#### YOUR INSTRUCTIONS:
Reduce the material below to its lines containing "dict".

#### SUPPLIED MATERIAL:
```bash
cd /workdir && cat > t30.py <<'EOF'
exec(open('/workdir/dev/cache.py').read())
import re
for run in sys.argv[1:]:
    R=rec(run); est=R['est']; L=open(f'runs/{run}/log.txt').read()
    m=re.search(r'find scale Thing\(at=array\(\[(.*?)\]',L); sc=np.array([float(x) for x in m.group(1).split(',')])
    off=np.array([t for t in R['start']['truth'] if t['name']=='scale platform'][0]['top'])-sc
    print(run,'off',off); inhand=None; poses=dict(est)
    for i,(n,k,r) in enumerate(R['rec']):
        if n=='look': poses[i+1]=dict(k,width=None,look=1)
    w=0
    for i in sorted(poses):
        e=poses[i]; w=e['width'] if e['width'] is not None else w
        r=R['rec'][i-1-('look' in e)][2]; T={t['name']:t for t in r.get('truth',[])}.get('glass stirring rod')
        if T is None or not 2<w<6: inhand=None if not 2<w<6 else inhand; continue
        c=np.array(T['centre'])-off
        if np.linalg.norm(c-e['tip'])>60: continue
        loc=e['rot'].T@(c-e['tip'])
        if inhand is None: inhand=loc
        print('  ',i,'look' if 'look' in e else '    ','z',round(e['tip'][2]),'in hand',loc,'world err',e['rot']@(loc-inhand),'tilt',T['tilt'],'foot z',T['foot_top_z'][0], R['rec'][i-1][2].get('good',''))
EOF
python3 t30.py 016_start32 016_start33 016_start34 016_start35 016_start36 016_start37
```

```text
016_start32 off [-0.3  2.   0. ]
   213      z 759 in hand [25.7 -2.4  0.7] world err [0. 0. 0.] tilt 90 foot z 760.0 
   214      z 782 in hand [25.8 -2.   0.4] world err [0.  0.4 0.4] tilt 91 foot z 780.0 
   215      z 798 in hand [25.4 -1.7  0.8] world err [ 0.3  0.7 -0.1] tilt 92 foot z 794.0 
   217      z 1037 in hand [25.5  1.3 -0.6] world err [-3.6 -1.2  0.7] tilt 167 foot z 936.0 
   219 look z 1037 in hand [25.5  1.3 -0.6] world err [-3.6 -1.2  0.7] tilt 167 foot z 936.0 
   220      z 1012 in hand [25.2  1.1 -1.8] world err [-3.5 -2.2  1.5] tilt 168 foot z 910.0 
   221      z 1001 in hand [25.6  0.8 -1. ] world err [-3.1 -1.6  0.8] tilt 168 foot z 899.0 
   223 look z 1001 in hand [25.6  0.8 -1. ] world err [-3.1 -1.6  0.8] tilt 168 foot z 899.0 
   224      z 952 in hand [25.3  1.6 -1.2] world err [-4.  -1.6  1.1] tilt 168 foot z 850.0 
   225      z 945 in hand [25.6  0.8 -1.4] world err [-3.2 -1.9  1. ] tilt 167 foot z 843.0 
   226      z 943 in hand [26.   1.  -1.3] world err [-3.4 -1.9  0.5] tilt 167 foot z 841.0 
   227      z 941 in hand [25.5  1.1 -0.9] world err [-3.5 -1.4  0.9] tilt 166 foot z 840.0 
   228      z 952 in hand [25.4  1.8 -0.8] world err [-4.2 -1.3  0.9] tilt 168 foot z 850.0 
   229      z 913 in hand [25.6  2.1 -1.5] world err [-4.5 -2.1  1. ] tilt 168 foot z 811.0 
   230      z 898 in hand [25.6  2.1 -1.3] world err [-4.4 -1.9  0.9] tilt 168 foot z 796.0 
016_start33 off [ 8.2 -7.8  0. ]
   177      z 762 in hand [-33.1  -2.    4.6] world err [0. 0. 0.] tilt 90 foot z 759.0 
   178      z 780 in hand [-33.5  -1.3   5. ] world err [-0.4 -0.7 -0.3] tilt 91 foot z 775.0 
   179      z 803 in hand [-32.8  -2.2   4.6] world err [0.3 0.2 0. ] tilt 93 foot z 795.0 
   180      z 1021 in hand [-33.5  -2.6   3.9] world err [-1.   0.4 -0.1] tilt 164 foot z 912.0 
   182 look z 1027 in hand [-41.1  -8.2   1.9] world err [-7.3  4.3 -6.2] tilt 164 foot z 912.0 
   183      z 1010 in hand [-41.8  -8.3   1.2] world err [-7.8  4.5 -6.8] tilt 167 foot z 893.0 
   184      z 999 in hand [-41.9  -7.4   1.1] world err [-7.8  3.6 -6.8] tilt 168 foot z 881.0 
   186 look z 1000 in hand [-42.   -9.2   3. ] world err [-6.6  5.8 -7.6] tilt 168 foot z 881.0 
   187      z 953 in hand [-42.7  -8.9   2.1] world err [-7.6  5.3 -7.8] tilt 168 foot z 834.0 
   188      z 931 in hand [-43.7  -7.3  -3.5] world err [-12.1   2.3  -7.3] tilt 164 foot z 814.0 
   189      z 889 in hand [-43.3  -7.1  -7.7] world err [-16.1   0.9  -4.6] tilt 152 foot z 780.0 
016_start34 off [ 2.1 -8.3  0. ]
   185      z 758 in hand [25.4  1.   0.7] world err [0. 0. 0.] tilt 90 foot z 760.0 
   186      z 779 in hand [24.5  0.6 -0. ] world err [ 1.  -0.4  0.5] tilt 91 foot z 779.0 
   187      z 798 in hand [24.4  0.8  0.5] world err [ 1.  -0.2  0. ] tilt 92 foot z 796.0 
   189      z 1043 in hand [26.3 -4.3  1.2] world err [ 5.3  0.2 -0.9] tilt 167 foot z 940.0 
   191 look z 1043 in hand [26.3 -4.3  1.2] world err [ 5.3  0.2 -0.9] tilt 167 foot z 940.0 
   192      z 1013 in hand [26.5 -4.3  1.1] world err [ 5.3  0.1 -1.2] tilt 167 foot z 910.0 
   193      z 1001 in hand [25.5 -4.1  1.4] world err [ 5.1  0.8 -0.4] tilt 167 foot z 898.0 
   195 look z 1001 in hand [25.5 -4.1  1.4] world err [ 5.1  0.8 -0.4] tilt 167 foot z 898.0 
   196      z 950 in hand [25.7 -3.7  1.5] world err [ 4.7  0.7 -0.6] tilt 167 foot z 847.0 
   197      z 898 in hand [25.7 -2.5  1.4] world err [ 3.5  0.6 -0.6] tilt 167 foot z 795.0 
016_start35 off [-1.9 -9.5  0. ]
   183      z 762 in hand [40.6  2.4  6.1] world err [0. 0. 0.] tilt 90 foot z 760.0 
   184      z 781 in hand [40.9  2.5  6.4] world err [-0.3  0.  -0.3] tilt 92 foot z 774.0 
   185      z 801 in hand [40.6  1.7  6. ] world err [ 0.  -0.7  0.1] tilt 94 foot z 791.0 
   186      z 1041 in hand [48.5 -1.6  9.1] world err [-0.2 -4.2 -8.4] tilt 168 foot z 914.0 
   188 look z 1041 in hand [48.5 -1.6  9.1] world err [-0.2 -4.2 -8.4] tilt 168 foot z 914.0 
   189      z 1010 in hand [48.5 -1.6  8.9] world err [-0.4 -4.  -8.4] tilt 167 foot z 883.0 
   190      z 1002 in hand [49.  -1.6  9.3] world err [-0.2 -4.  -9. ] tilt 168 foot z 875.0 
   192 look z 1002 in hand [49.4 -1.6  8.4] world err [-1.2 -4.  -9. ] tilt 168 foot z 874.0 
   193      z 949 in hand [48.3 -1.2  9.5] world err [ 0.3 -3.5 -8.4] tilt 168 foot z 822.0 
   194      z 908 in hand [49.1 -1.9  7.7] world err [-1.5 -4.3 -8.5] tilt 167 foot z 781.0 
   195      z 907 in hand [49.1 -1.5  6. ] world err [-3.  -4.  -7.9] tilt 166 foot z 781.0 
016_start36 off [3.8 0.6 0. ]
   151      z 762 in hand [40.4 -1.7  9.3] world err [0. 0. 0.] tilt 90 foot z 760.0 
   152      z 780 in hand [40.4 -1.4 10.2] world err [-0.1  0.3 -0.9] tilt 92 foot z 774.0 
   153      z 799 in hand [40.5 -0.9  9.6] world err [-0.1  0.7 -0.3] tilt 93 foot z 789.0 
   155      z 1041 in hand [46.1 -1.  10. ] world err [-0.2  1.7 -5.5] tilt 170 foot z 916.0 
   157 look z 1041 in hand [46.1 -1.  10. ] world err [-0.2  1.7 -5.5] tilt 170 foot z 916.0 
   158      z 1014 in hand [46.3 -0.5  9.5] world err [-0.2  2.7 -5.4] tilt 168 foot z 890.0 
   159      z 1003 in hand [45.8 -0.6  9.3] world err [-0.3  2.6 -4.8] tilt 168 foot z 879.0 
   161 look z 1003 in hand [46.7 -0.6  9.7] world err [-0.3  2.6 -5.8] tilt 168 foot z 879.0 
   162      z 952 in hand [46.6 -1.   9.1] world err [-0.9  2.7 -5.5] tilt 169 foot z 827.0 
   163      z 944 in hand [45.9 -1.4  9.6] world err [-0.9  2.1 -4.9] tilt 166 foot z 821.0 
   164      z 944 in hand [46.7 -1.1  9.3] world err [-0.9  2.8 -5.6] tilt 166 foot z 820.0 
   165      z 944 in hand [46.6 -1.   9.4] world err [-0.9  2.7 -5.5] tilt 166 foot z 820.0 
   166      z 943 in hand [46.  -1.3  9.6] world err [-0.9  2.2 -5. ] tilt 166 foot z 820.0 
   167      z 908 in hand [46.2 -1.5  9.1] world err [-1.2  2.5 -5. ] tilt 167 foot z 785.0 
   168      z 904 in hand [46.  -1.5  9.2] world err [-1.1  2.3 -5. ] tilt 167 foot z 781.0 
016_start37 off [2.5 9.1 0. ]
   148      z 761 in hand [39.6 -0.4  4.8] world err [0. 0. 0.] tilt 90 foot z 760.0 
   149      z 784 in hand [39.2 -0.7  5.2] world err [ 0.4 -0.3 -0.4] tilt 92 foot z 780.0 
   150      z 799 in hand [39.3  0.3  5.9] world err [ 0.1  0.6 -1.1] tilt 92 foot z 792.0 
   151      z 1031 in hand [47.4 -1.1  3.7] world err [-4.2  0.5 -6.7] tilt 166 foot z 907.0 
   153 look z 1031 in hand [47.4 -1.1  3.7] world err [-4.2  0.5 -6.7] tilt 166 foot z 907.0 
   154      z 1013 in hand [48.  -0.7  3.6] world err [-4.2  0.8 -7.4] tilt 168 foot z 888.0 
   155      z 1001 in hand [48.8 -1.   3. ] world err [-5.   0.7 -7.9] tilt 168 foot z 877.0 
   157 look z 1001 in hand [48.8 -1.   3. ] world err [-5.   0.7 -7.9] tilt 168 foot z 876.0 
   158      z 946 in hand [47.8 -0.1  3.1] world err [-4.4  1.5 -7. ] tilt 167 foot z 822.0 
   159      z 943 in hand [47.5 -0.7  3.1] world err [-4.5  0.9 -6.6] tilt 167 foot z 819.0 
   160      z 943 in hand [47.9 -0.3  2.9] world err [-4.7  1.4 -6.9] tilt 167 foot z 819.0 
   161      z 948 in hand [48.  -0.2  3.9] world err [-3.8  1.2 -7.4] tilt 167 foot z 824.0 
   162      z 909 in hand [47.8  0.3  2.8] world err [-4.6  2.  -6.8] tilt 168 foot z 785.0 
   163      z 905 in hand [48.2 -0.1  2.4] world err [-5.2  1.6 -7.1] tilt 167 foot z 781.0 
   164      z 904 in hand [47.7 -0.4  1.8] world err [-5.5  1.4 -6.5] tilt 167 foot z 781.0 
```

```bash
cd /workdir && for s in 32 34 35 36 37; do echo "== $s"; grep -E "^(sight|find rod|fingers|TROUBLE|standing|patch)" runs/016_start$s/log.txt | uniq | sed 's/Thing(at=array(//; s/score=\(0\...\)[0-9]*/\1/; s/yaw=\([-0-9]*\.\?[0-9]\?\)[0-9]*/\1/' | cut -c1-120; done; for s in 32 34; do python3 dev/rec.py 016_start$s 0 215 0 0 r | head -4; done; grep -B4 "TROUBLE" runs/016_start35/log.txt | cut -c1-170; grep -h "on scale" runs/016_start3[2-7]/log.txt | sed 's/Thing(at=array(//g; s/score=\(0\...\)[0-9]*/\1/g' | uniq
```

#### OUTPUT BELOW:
    print(run,'off',off); inhand=None; poses=dict(est)
        if n=='look': poses[i+1]=dict(k,width=None,look=1)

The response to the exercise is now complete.